La vie est un voyage au bout de la nuit. L'épaisse noirceur de cette phrase me transperce, elle est si belle.

"Notre vie est un voyage
Dans l'hiver et dans la Nuit,
Nous cherchons notre passage
Dans le Ciel où rien ne luit"
(exergue)

Je devrais relire ce livre à l'infini, l'apprendre par coeur, me le réciter, m'en faire une prière quotidienne. C'est ma clé, le fil rouge de mes pensées, la Bible à laquelle je reviens quand j'ai besoin d'une attelle.
Aussi puissant que les mots de Boris Vian, de Debout Sur Le Zinc et de Zazie. Un concentré de "Je voudrais pas crever", "La déclaration", "Lola majeure" et "La vie devant moi" réunis.
Une claque, en somme. La claque qui réveille quand.. ?

La nuit est chez moi, c'est mon côté Robinson, avec son idée "magnifique et bien commode pour.." La nuit est à moi depuis ma naissance. Ma mère n'a jamais su comment me faire dormir, et je n'ai jamais changé depuis mes 3 mois.
"Ne croyez donc jamais d'emblée au malheur des hommes. Demandez-leur seulement s'ils peuvent dormir encore ?" Moi je ne dors pas, parce que ma tête est en bordel, en remue-méninges permanent. Mon père m'a dit, quand j'étais petite, "ne pense à rien pour mieux t'endormir". Si seulement c'était possible, optimistique-moi papa. Pourquoi je n'ai jamais réussi à vider ma tête ?

Mais la nuit, encore et toujours. Notre vie est une voyage dans l'hiver et dans la Nuit, c'est tellement ça. Parfois, il y a de la lumière quand-même, plus éclatante, plus éblouissante. Un peu comme des éclairs dans un écrin de nuit.
Douceur et calme. L'apaisement de cette certitude : la vie est un voyage au bout de la nuit. "De la vie au fond du noir". Ce con de Céline a tout compris, et je me plie à son bouquin, car je n'y peux rien. Que des espoirs sceptiques dès les premières pages : "Ce Robinson comptait donc sur la nuit pour nous sortir de là ?" Traverser les ombres, aller, aller, toujours un peu plus profond, Noirceur-sur-Lys est mon espace de vie, à arpenter de fond en comble.
Et on n'y peut rien. Le calme d'Oedipe vu par Antigone.
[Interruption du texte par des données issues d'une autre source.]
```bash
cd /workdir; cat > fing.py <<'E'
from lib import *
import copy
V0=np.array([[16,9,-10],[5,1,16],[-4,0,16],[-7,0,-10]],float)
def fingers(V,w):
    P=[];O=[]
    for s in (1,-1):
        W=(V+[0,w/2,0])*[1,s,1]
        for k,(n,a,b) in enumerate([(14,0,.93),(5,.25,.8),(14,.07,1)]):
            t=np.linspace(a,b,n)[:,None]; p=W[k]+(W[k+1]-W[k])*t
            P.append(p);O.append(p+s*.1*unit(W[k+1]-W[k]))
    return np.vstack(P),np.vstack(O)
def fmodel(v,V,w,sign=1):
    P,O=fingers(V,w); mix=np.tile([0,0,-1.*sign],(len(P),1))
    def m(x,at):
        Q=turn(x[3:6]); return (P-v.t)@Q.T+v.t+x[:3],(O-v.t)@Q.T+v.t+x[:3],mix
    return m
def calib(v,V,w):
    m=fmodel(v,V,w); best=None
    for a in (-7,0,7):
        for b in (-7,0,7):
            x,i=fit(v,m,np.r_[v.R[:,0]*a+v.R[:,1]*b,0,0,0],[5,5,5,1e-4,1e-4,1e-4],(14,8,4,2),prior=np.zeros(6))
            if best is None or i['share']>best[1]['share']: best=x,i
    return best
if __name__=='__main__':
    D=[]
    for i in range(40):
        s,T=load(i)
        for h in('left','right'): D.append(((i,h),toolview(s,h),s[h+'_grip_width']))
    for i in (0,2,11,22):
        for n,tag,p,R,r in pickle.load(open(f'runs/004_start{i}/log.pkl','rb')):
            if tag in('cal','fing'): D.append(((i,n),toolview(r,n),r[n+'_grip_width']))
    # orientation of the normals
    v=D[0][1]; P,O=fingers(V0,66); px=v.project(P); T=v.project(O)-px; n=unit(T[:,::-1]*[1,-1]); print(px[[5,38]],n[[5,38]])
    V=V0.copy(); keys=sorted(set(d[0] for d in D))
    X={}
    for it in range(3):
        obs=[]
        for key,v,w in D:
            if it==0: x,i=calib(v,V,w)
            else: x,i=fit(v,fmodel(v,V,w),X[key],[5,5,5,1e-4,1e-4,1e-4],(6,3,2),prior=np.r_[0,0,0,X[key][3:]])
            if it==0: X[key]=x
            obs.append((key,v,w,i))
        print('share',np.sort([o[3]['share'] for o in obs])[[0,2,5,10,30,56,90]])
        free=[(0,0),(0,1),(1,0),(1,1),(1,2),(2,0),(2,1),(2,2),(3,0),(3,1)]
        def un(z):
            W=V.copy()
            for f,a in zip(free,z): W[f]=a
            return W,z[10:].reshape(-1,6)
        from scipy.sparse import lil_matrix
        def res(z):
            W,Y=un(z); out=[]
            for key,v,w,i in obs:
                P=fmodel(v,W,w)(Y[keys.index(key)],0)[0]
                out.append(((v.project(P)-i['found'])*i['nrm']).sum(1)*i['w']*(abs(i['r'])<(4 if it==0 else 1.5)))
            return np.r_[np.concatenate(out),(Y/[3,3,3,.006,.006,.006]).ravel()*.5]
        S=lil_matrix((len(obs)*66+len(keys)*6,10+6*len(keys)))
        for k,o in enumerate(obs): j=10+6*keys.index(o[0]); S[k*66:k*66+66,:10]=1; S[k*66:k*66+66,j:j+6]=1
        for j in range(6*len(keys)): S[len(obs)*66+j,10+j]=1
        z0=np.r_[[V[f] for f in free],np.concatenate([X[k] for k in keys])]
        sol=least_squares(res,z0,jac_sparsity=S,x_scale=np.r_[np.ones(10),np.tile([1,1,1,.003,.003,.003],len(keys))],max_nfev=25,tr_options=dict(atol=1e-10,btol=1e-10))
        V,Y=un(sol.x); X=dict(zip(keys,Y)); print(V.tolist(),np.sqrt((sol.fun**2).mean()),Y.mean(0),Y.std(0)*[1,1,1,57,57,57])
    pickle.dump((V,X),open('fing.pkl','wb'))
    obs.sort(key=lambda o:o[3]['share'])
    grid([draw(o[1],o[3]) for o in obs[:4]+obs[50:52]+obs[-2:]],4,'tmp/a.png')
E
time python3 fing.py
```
Ca fait peur, la nuit, toute seule.
"The whole machine devotes itself coldly to the destruction of his difference", et c'est même pas moi qui le dit. Une seule personne pourrait comprendre, la même qui pouvait allumer la lumière, et conjurer ma peur du noir.

Un voyage au bout de la nuit, rien que ça. Pas de Grâce pas de chocolat, Racine avait prévenu.